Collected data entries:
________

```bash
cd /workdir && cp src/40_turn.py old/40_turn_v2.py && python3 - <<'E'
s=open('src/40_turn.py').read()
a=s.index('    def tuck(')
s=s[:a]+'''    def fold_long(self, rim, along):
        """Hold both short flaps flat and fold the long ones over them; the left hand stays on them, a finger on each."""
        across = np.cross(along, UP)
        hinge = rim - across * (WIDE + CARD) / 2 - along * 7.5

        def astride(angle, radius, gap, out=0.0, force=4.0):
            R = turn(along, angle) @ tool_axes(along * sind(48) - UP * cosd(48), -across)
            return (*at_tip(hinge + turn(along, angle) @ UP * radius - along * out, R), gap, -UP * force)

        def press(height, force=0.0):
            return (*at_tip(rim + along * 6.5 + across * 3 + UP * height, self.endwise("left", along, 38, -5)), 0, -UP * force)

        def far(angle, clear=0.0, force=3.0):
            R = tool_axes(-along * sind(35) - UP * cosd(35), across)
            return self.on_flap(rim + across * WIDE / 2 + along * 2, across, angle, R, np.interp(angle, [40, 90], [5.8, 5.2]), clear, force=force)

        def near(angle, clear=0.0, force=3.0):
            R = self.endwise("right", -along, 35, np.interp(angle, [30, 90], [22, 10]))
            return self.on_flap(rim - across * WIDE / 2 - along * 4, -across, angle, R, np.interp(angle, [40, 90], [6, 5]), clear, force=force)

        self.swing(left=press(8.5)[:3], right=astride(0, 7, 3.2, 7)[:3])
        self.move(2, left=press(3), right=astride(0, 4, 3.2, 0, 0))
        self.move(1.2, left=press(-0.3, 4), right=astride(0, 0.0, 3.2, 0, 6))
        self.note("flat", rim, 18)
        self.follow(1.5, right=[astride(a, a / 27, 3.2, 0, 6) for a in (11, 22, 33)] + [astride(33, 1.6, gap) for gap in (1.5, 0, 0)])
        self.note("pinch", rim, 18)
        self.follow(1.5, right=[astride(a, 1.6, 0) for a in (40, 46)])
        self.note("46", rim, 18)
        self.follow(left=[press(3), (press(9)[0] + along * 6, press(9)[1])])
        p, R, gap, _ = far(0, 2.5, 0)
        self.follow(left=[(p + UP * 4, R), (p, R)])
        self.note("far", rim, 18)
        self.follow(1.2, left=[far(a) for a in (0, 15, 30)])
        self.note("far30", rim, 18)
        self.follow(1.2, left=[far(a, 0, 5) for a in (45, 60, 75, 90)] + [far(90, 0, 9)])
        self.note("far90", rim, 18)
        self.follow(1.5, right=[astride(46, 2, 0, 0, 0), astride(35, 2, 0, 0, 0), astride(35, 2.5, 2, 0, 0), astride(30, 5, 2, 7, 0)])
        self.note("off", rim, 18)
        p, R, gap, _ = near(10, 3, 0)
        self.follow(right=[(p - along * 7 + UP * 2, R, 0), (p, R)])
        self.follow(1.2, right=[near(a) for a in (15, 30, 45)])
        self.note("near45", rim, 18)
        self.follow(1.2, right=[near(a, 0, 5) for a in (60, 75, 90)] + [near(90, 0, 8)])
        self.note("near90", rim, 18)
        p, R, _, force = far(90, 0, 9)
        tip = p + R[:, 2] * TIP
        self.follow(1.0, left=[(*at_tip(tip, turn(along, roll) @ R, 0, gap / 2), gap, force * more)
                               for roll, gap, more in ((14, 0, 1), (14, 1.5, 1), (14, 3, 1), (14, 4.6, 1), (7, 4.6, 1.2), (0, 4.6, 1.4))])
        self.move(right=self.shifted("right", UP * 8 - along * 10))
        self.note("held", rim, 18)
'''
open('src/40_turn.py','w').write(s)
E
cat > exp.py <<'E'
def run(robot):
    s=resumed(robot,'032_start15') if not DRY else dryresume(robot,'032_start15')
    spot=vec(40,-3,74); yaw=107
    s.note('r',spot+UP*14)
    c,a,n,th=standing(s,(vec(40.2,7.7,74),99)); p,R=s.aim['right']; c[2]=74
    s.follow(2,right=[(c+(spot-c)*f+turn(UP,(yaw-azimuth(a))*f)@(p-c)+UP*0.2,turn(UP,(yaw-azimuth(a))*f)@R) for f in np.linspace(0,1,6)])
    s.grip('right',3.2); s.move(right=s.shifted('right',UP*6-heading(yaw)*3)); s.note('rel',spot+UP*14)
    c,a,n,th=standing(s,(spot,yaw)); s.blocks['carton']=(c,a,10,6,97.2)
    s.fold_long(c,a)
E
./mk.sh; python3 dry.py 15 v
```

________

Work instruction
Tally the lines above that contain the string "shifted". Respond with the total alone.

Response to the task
2